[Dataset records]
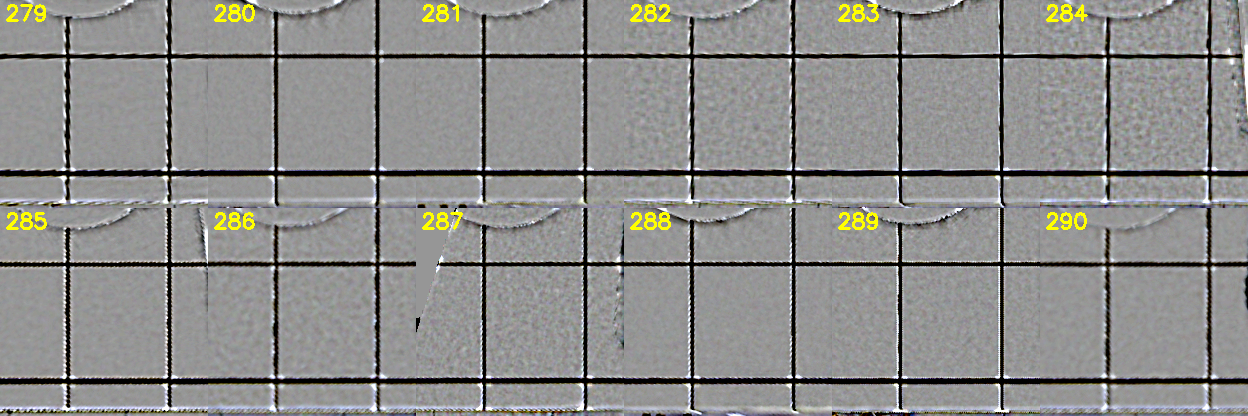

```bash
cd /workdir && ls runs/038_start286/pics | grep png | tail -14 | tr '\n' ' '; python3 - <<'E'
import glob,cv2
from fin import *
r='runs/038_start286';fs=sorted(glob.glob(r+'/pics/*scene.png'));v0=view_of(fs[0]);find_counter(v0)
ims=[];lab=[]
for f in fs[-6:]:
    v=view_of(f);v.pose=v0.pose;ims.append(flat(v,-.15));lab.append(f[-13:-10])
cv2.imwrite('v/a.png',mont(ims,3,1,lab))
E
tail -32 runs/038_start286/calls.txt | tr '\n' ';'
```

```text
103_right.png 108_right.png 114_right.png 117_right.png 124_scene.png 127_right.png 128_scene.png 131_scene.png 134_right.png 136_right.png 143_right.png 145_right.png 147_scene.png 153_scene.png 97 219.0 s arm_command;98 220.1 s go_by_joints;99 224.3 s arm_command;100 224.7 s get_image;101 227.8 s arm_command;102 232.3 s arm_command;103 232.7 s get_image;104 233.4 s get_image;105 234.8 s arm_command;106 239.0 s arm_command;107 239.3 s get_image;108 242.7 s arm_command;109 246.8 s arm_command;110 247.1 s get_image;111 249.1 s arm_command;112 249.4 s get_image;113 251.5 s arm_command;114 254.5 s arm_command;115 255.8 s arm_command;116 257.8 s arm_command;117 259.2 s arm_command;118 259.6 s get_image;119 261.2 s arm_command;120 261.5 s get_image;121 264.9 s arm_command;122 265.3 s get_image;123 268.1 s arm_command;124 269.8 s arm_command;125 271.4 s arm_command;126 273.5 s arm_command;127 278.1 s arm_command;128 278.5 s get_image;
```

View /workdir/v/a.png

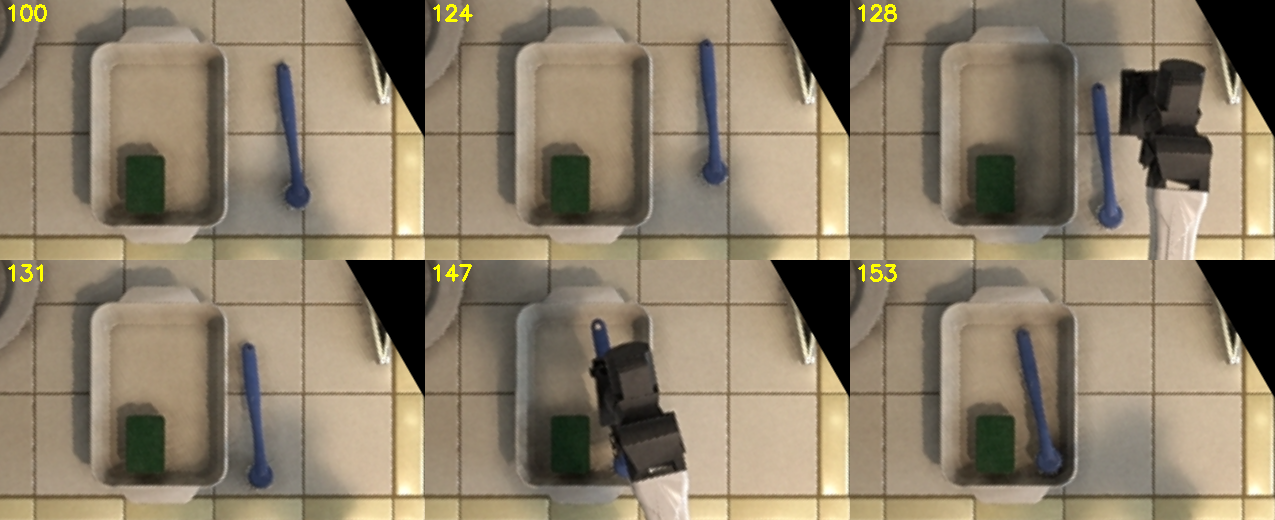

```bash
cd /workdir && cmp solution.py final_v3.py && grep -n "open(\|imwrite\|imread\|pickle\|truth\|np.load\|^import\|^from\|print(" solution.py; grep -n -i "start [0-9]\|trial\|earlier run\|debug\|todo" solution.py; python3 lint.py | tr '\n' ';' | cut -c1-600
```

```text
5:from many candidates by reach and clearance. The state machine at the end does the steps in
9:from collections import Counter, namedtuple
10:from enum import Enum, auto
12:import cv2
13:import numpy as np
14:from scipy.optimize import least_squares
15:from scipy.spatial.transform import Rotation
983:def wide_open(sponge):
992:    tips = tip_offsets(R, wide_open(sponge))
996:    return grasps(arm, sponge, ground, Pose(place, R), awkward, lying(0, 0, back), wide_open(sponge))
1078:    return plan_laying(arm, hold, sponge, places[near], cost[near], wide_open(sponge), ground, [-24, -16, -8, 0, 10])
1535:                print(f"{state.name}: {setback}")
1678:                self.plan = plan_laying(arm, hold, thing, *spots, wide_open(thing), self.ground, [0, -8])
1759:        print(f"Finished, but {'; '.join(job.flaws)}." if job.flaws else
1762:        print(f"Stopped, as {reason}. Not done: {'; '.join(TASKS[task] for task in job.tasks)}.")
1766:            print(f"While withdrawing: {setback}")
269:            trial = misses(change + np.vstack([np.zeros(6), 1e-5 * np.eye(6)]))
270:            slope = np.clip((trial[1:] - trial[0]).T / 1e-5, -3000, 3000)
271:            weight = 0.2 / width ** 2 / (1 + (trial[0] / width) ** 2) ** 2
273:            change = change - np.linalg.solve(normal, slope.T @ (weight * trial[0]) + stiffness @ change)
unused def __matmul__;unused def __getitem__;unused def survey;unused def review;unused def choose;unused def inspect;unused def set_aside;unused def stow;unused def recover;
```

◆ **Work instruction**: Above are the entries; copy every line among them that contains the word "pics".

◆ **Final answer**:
cd /workdir && ls runs/038_start286/pics | grep png | tail -14 | tr '\n' ' '; python3 - <<'E'
r='runs/038_start286';fs=sorted(glob.glob(r+'/pics/*scene.png'));v0=view_of(fs[0]);find_counter(v0)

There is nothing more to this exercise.